The IMF granted a rapid financing facility (RFF) of about R70-billion to help South Africa deal with the socioeconomic impact of Covid-19.

The supplementary budget announced by Finance Minister Tito Mboweni has showed that it is unavoidable that South Africa will need recourse to additional foreign borrowing in current economic circumstances.

Parsons points out that, whereas many other economies experienced interrupted positive growth owing to Covid-19, for South Africa, the pandemic deepened an existing recession.

He explains that, against this background, the IMF’s special loan facility is a cheap source of finance that formally excludes the IMF’s usual stringent structural adjustment conditions.

Its basic purpose is indeed to be an emergency loan intended to tide South Africa over a very difficult economic and fiscal situation badly aggravated by Covid-19. Yet, in securing the special IMF loan, the country has apparently willingly made commitments which will enable it to repay the debt.

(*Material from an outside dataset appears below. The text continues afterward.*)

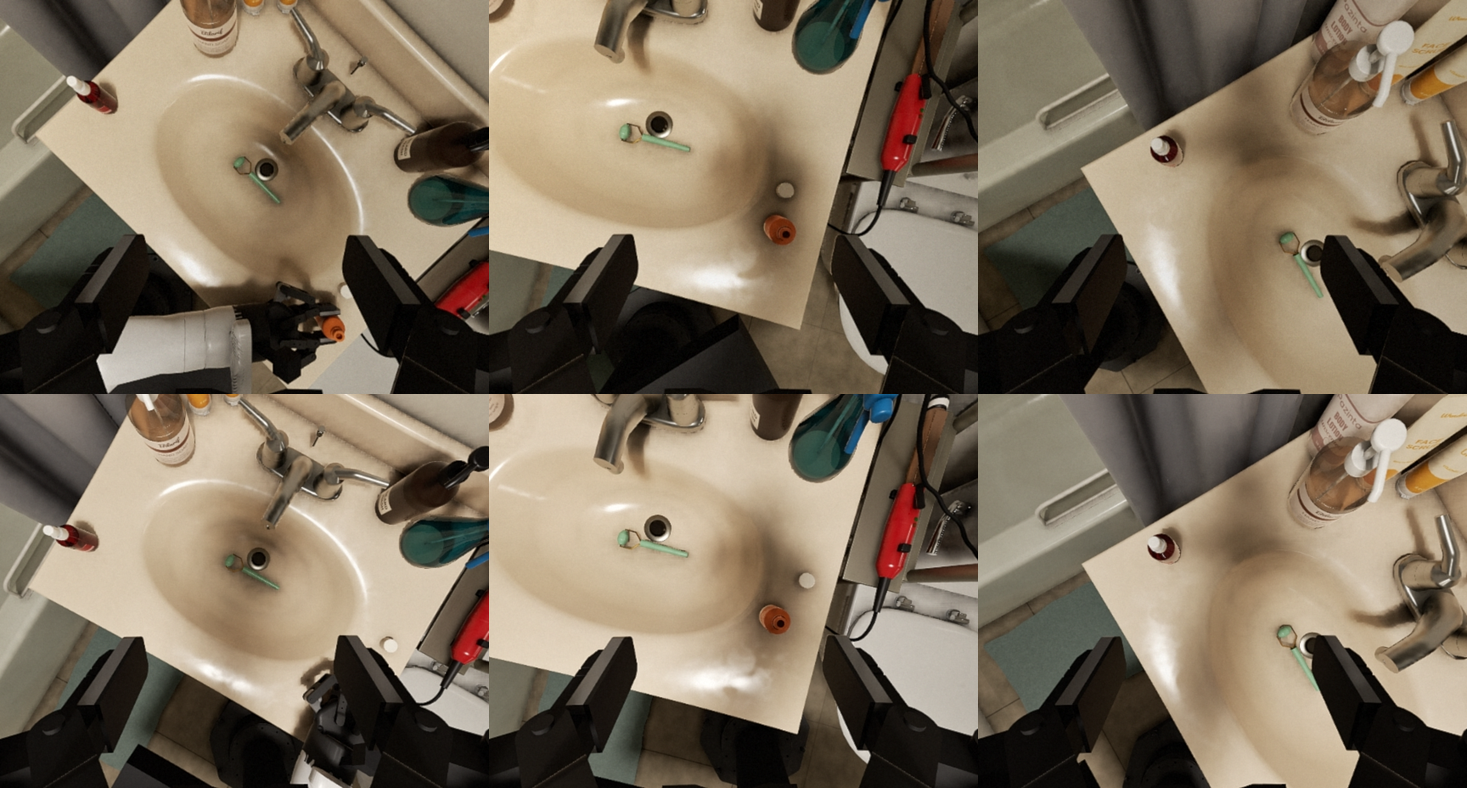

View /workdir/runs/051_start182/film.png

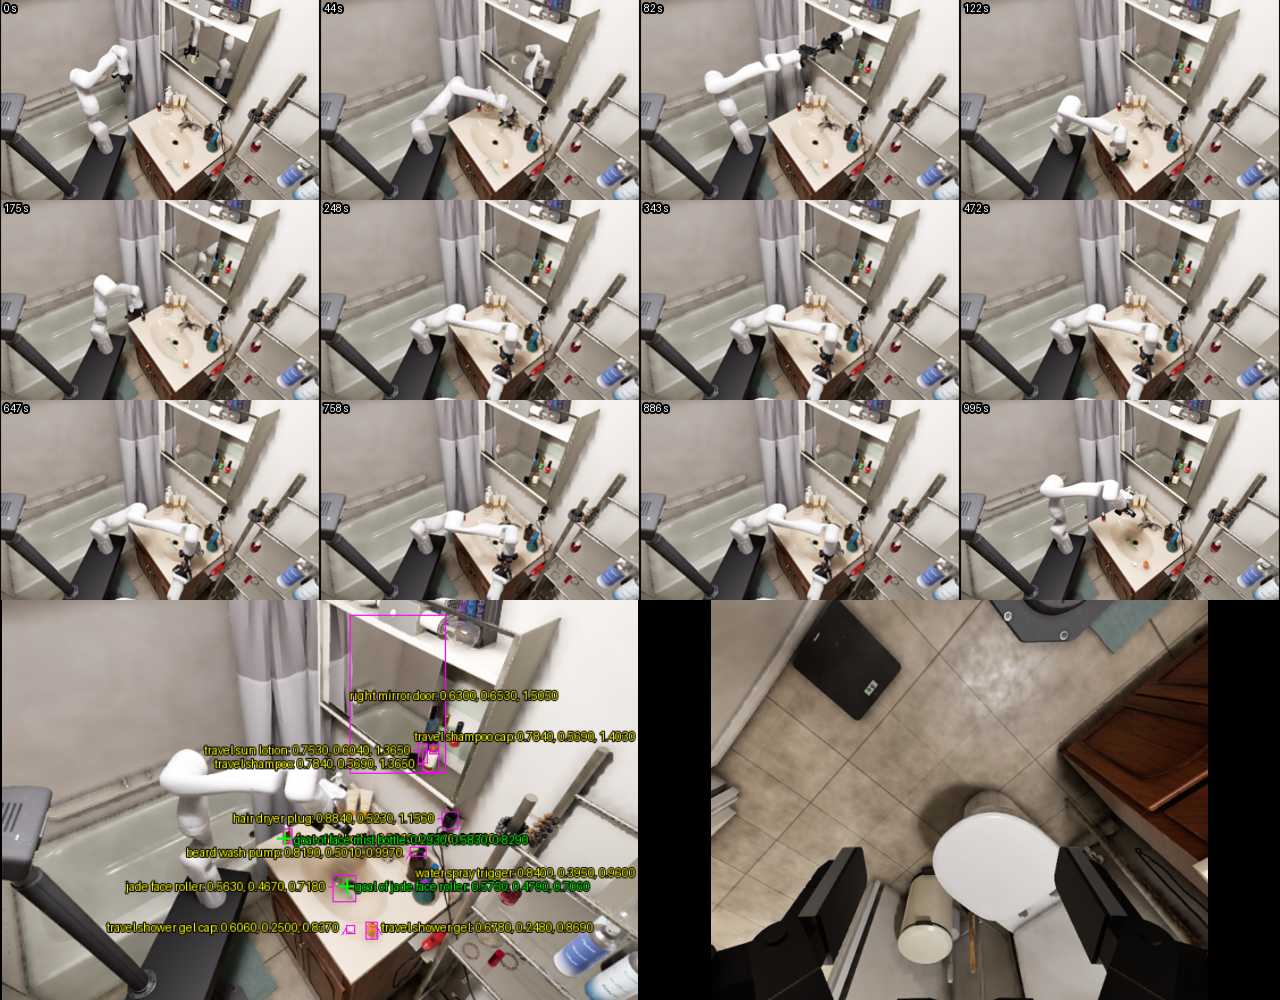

“To do so, there must therefore now be demonstrable urgency and resolve in stabilising the policy outlook for the economy and investors. The existing policy commitments have in effect become a self-imposed ‘structural adjustment agenda’ for South Africa and one against which the country’s future economic performance will be tested.

“This means that the policy pledges made in the supplementary budget must steadily be met and that the country actively seeks to remedy chronic problems such as the excessive public sector wage bill, widespread corruption, poor delivery, weak infrastructural development and dysfunctional State-owned enterprises.”

Parsons highlights that efficiency, stability and consistency in official decision-making is required to begin to reduce policy uncertainty, even before the pandemic is over, so that sustained job-rich growth can eventually take over where short-term economic recovery leaves off.

The assurance by Mboweni that the RFF funds will indeed be dedicated to alleviating the devastating burden which the pandemic has thrown on the economy is welcome, Parsons adds.

He further notes that the credibility of what has already been promised in terms of overall economic and fiscal policy is nonetheless now at stake. How South Africa fares post-Covid-19 depends not only on how quickly its economy and society recover from the present Covid-19 lockdown but also on how soon it can break out of its “low growth trap” through a tangible commitment to implementing pro-growth structural reforms.

“The immediate economic recovery in South Africa broadly hinges on trends in the world economy, the efficacy of the economic support measures taken so far, and the successful implementation of the lockdown exit strategy.

“The IMF loan helps us to better manage this process. But it also highlights the present watershed apparent in the country’s future economic direction. Hence the time now bought must be used wisely and soon. Drift is the enemy of delivery. And additionally the IMF’s special loan must also eventually be repaid within three to five years.”

That said, Mboweni has already warned that, if current fiscal trends persist, South Africa faces the danger of a sovereign risk debt crisis by 2023/24. Tough decisions and good overall economic steersmanship are therefore still needed to ensure that South Africa averts that outcome.

“The urgent implementation of pro-growth economic reforms can help South Africa to ultimately ‘grow out of its debt’, if it plays its cards [right]. The challenge now is to prove the sceptics wrong,” says Parsons.